True, Libya gave up their nukes to appease the same force that then turned around and bombed them. That doesn't undermine the strong impression I have that the intervention in Libya was the proximate cause of most of the modern crises in the Sahel, northern Iraq, with ISIS, "fortress Europe" response to migration, etc.
The US in particular, but also plenty of NATO and European powers, have not learned any lessons from the era of the Soviet invasion of Afghanistan: supporting the most barbaric reactionary forces in a bid to destabilize/topple a disfavored central government, leads to widespread suffering in the region, and eventually on home turf.
Reading about that conflict should remind people that the US military uses the same tactics that Russia is using right now in Ukraine (indiscriminate shelling), except with air superiority, the bombardment is more varied and destructive.
Libya had a nuclear weapons programme, and actively pursued development or acquisition of nuclear weapons from the 1970s until 2003 when all such work ceased.
But it never actually had nuclear weapons to the best of my knowledge.
You're right, I was wrong. I remember now that they had existent chemical weapons and a nuclear weapons program. Over time, my memory of talk of them "giving up their WMD" led to conflation and "giving up their nukes".

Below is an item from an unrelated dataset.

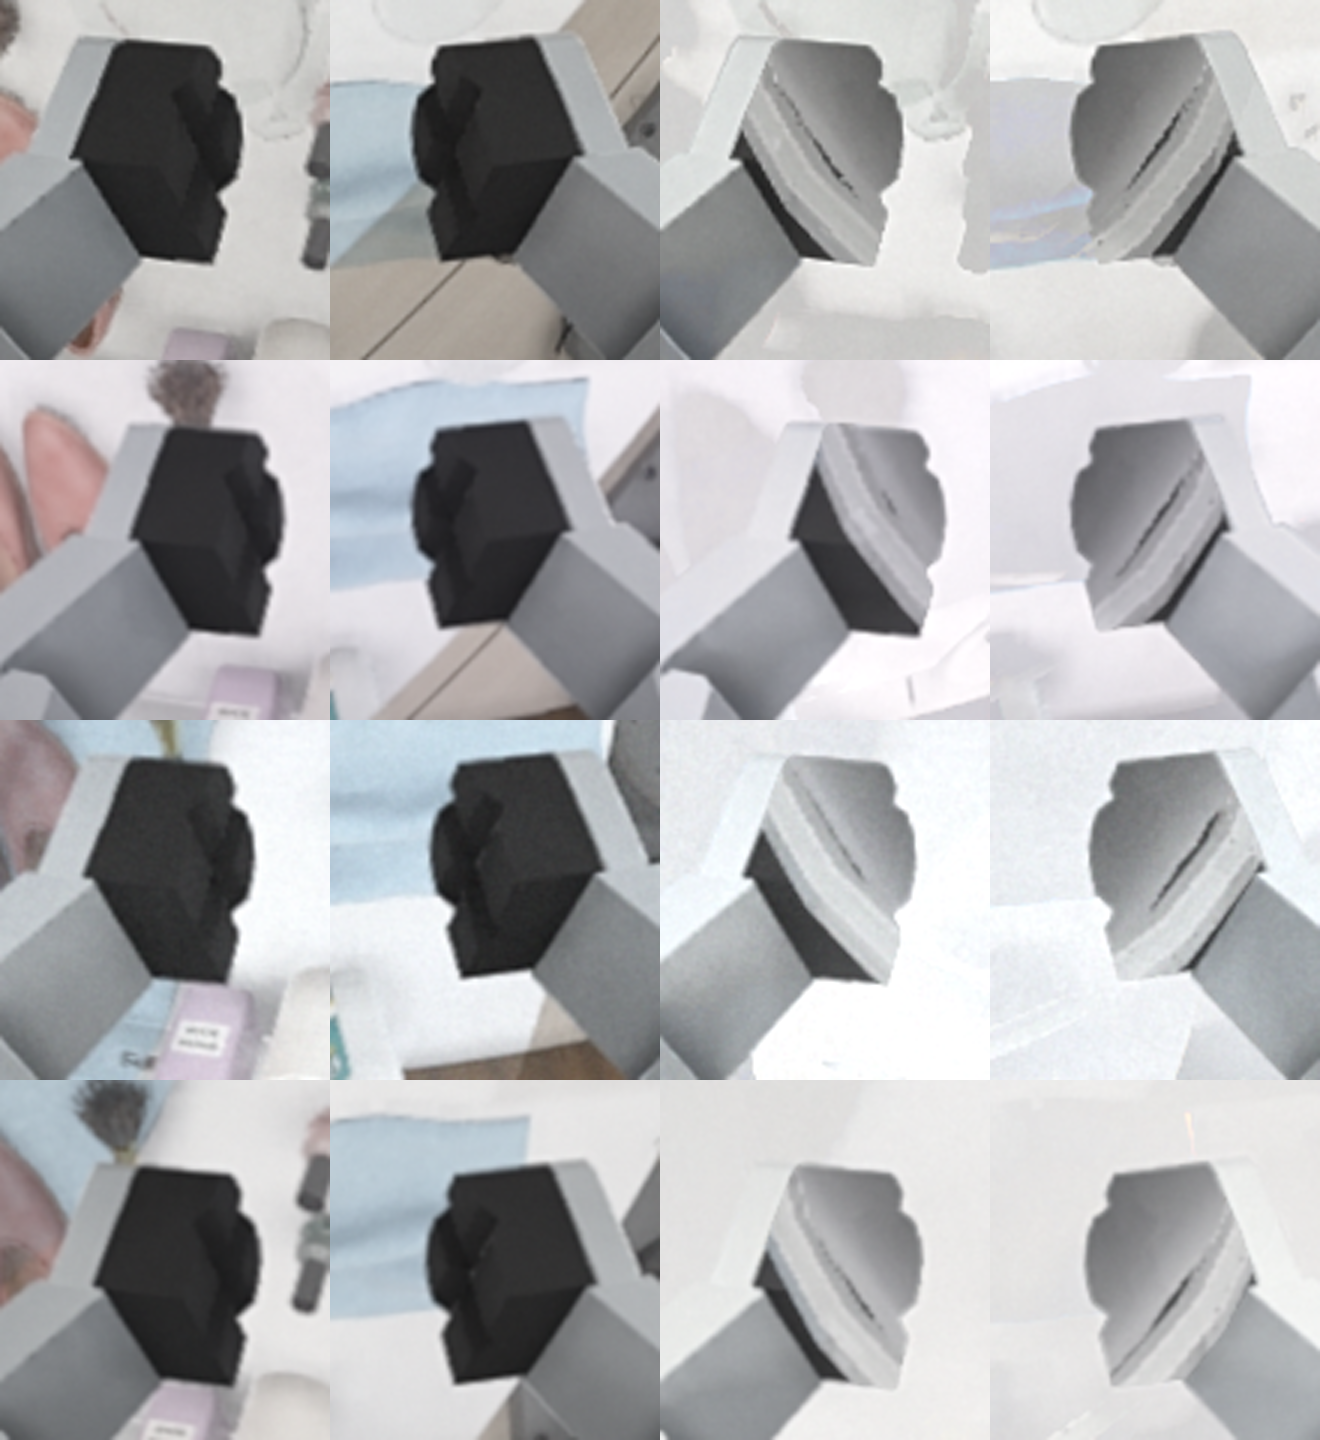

I think it's an important and interesting corrective, but fundamentally doesn't affect my argument about the intervention in Libya and its effects. It's just less ironic now.
That's been rare in this and a few related threads. I hope others might follow your lead.
I'd also like to point out that the situation is complicated, long-standing, has antecedents which trace back centuries, and has and is viewed as a chessboard for proxy battles by numerous foreign interests, as well as its own internal divisions.
And that some seem hell-bent on fighting ideological battles over a situation where 20,000 souls may well have been lost, which somewhat disappoints me.
Yes, I don't like meta-commentary (i.e., talking about other comments on HN without actually directly responding to them), but I have been angered to see so many "might is right", "we only destroyed them because they were so weak" comments in response to people noting any potential for responsibility beyond local mismanagement.
As someone else already mentioned, this is especially ironic to bring up in the case of Libya because Libya gave up their nukes to appease Western powers. Then were invaded and toppled by those same powers later on.
Having a strong military with competitive technology and training is also very important.
Having strong alliances is even more critical.
Or in the modern era, having nukes. Which is why isolated dictatorship countries want them so badly.